Here's documentation of another cross compilation attempt: CompilingWesnoth/CrossCompiling
For detailed instructions and full prerequisites, please consult the current INSTALL file in the source code.
Prerequisites
You need a C++ compiler (such as gcc).
You must have the following libraries installed on your system. Many Linux distributions split development packages from libraries. If so, you need to have the development packages to build Wesnoth (the -dev packages include the header files which are required to build packages from source). You will also need the runtime packages to actually run Wesnoth.
- libsdl >= 1.2.7 (http://www.libsdl.org/)

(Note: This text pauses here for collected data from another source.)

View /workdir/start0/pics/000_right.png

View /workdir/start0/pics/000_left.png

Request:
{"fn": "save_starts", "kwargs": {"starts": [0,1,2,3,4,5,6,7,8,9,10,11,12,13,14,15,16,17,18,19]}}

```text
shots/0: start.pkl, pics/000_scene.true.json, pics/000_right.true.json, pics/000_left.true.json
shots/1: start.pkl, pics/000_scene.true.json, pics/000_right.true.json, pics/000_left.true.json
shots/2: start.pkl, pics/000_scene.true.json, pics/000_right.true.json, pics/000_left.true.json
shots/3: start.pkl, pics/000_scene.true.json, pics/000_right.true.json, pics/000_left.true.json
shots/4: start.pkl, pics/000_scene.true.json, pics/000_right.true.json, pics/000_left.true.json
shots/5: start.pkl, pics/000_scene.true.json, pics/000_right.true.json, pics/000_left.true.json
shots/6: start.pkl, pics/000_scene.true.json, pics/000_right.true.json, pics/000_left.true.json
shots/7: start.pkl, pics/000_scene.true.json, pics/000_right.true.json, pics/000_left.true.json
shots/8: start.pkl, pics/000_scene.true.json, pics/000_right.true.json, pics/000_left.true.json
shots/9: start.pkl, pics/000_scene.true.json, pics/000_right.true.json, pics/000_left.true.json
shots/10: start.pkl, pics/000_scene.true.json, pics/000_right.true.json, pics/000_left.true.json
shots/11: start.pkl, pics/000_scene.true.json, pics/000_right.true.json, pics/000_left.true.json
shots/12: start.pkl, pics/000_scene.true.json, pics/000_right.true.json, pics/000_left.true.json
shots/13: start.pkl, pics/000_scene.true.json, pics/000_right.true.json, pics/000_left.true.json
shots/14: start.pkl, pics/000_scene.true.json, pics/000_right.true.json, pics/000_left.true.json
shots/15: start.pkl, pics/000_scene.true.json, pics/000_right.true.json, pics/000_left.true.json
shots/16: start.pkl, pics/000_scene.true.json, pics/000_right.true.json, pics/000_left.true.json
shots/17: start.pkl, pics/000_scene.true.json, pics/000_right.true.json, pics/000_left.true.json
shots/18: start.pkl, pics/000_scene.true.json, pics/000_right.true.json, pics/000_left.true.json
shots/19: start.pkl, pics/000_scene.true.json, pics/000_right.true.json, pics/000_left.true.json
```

- Note that there is a known bug with SDL 1.2.14 that can be solved by downgrading to 1.2.13.
- sdl-image-1.2 >= (with PNG support) (http://www.libsdl.org/projects/SDL_image)
- sdl-mixer >= 1.2 (with Vorbis support) (http://www.libsdl.org/projects/SDL_mixer)
- sdl-net (http://www.libsdl.org/projects/SDL_net)
- sdl-ttf >= 2.0.8 (http://www.libsdl.org/projects/SDL_ttf)
- libintl (and other libraries found in gettext package) (http://www.gnu.org/software/gettext/gettext.html)
- libboost >= 1.36.0 (http://www.boost.org/)
- If your distro splits boost, you need: boost_iostreams, boost_regex, boost_serialization, boost_asio, boost_program_options, boost_system, boost_thread.
- You need gzip support in boost_iostreams.
- zlib (in theory already needed for libsdl-image, http://www.zlib.org/)
- pangocairo >= 1.14.8 (http://www.pango.org/)
- libfontconfig >= 2.4.1 (http://fontconfig.org/wiki/)
The following libraries are optional.
- libdbus-1 (only required desktop notifications, http://www.freedesktop.org/wiki/Software/dbus)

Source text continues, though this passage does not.